Now I’ll use the filtered Family Tree DNA values in WATO instead of the unfiltered and we’ll see what happens:
This gives 5 feasible hypotheses with Hypothesis 2 coming on top being 8 times more likely than Hypothesis 5.
Ancestry DNA data for the same Known Relationship
Jonny’s comment also prompted me to try our Ancestry DNA matches. 11 of our 14 people above had originally tested at Ancestry DNA and those tests were later uploaded to FTDNA, so we still have 10 people we can compare with our 11th.
Putting in the Ancestry DNA shared cM values, we get this:
The Ancestry cM values we put in were actually not too different than the filtered FTDNA values.
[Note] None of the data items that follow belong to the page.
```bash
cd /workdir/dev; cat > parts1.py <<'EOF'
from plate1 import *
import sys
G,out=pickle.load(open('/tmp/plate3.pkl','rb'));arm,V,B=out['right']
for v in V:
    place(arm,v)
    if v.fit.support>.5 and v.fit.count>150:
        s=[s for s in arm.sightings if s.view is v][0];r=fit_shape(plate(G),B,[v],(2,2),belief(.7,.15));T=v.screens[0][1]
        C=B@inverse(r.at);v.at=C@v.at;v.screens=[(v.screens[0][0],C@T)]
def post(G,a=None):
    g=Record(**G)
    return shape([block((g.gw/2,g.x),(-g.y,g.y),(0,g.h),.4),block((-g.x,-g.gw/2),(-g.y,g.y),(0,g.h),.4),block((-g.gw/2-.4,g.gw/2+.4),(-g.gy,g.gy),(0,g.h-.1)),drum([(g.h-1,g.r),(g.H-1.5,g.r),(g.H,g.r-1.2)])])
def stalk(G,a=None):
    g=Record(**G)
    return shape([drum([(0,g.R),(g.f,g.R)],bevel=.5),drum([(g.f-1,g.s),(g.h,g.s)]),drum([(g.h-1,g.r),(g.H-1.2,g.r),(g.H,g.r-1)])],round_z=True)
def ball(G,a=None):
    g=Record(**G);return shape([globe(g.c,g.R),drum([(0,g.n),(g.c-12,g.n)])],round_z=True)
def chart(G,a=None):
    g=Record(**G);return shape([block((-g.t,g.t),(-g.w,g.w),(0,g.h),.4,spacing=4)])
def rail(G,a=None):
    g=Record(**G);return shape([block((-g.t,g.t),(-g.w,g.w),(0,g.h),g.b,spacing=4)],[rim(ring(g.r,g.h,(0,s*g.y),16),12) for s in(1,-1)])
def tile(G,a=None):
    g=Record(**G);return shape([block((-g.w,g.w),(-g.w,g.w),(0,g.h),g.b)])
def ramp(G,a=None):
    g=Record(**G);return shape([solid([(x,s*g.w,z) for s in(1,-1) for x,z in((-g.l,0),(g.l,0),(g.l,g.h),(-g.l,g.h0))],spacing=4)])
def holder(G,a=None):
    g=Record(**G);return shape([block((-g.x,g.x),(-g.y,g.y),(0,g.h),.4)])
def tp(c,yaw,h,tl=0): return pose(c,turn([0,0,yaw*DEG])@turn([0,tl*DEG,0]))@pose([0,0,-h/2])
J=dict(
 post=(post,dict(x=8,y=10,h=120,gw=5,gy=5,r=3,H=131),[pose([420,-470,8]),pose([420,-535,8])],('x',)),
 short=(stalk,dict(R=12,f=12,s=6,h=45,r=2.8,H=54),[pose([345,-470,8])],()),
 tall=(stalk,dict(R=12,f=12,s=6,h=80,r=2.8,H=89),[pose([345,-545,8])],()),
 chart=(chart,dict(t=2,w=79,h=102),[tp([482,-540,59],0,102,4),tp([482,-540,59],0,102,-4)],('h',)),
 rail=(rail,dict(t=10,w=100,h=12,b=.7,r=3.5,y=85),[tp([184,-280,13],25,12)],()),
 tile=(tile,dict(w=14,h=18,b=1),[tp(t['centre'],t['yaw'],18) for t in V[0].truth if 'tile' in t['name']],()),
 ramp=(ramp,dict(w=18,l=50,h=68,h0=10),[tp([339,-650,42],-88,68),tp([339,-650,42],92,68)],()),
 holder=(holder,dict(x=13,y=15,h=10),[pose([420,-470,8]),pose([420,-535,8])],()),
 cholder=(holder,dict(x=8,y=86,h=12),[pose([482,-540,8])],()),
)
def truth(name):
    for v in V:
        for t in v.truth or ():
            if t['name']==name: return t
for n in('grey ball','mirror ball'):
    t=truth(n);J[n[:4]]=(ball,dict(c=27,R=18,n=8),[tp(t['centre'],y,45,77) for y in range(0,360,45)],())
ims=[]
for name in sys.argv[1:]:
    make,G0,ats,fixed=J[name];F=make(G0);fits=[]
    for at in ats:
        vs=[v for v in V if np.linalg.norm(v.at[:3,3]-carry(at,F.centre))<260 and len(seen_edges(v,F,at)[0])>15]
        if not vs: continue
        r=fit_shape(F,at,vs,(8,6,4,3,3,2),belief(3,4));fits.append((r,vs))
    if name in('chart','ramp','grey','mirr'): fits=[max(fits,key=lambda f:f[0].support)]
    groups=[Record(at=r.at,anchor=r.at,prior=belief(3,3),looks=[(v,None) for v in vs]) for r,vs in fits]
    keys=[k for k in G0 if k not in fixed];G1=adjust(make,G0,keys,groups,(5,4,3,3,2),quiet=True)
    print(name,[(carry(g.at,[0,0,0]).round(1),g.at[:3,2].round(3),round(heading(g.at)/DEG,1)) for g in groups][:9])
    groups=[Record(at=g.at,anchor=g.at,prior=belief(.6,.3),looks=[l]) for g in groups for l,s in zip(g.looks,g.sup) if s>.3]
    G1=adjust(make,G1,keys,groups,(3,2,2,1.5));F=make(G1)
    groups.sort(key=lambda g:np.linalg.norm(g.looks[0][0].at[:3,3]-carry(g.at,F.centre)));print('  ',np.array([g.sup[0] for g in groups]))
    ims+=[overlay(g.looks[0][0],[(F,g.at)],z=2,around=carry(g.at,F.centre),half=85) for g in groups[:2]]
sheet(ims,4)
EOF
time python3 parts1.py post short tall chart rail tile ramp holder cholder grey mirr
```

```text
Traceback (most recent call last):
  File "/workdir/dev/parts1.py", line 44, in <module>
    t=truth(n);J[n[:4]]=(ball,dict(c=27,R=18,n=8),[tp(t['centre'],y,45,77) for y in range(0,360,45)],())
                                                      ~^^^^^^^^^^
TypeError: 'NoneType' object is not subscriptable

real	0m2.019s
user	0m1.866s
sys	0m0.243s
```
In fact, the biggest difference between them was 35 cM The conclusion is the same with Hypothesis 2 being ahead of Hypothesis 5, but only being about 2 times more likely.
The Answer and Some Observations
The correct hypothesis is Hypothesis 2.
So it does seem that WATO is doing a good job and picked the correct Hypothesis with both the filtered FTDNA data and the Ancestry data.
Even though there are a few choices of possible valid Hypothesis, adding the known generational level of the tester and/or their age, will help to invalidate some and make one more likely.
I was worried that the endogamy would be a factor, but it seems not to be. Only the unfiltered FTDNA did not pick the correct answer on its number one hypothesis, and that is due to the many extra segments (about 50 cM worth) included in those numbers. As a result, it preferred to pick the hypothesis which was a half generation higher.
So this tells me that you needn’t worry about endogamy when using WATO. Just be sure to use either filtered FTDNA data (eliminating matches less than 7 cM) or use Ancestry DNA shared cM.